I don’t know where to start on this one. For some time I’ve been seeing concentric circular patterns on car windshields and car bodies – bands of white spreading out from a central point like ripples in a pond from a tossed pebble. Typically, they spread outward 3-10 inches or so before meeting up with ripples originating from another spot.
When I try to zoom in on the individual crystals, I usually see only vague outlines with the occasional recognizable form. What could cause this pattern? Here's a clue.
In the image below, you can see a moat in the upper right corner, so I think this pattern occurs when there are many tiny droplets condensed on the surface. The dark parts between ripple crests may be imperfect moats.
The first idea I had was this. A fog of tiny droplets condense on the surface. But one spot is colder than other spots. A group of droplets freeze in this spot, and then grow from the vapor, thus sucking vapor out of the air. This creates a roughly circular dark moat around the relatively white crystals in the center. Slightly beyond the moat, where it is still colder than other regions, more droplets start to freeze, thus creating the second ring. The pattern repeats, producing concentric ring after concentric ring.

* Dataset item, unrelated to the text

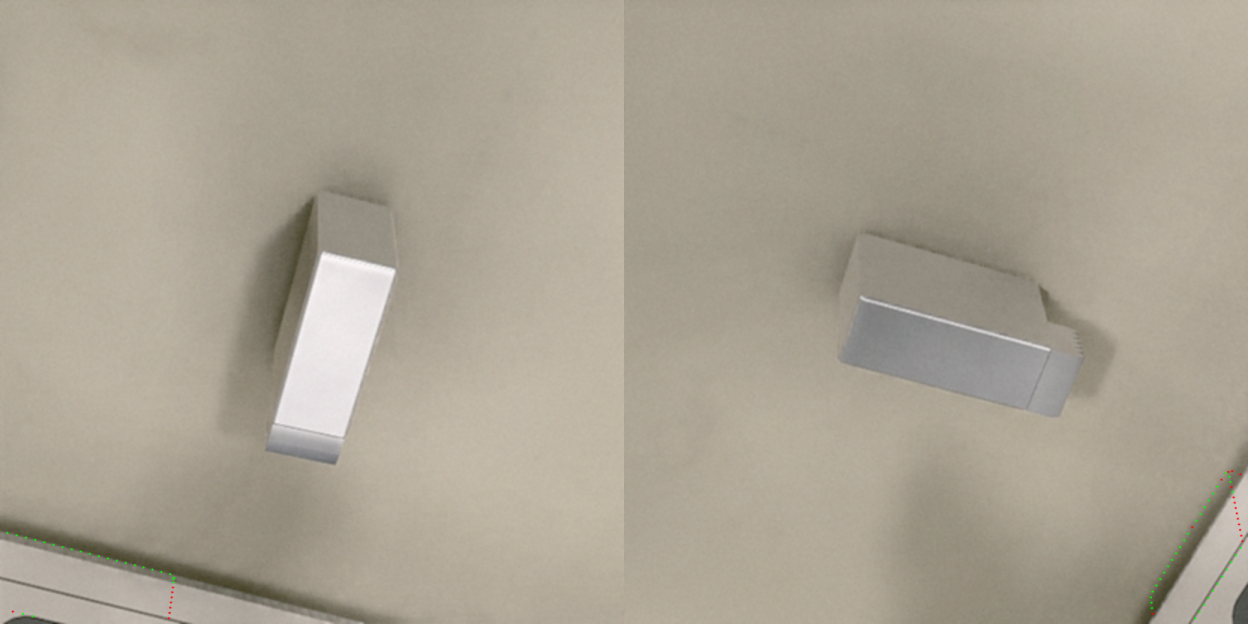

But there is one big problem with this idea. The center is dark, not white.
Anybody got any better ideas?
- JN
1 comment
Lots of people have ideas about this, but no one really knows exactly how these patterns form (there are probably lots of ways, really). I just finished a dissertation on this kind of pattern formation in small molecule crystals, and I think it’s safe to say that there is no definitive mechanism that applies to every system. (Look up banded spherulites if you want to read more…it’s a common morphology in polymers and small molecules, and has been studied for well over 200 years.) In this case, it is very likely that the crystals grow via “rhythmic deposition,” very much like you suggest. I would guess that there’s a thin film of water on the windshield, and that a small polycrystal nucleates and grows until it uses up all of the water close by, and then has to wait for more water to diffuse into the gap it has created. Since some crystals will have reached further out from the center of the polycrystal than others, they will begin to grow first, creating a new ring with an empty space left between the new ring and the old.
As far as your dark spot is concerned, the seed for the polycrystal can be very, very small, but once growth begins in the liquid film, it progresses very rapidly outward. The central seed doesn’t have time to grow very big before it is surrounded by new crystals that use up all of the available water. Also, if the film is very thin, the seed can pierce the surface of the liquid. Once broken, the liquid will pull away from that central spot due to the surface tension of the water, thus leaving an empty hole.
In any case, your mechanism sounds just about right. Even though the center looks dark, I would bet that if you could look very, very closely you would probably find a tiny seed that started it all.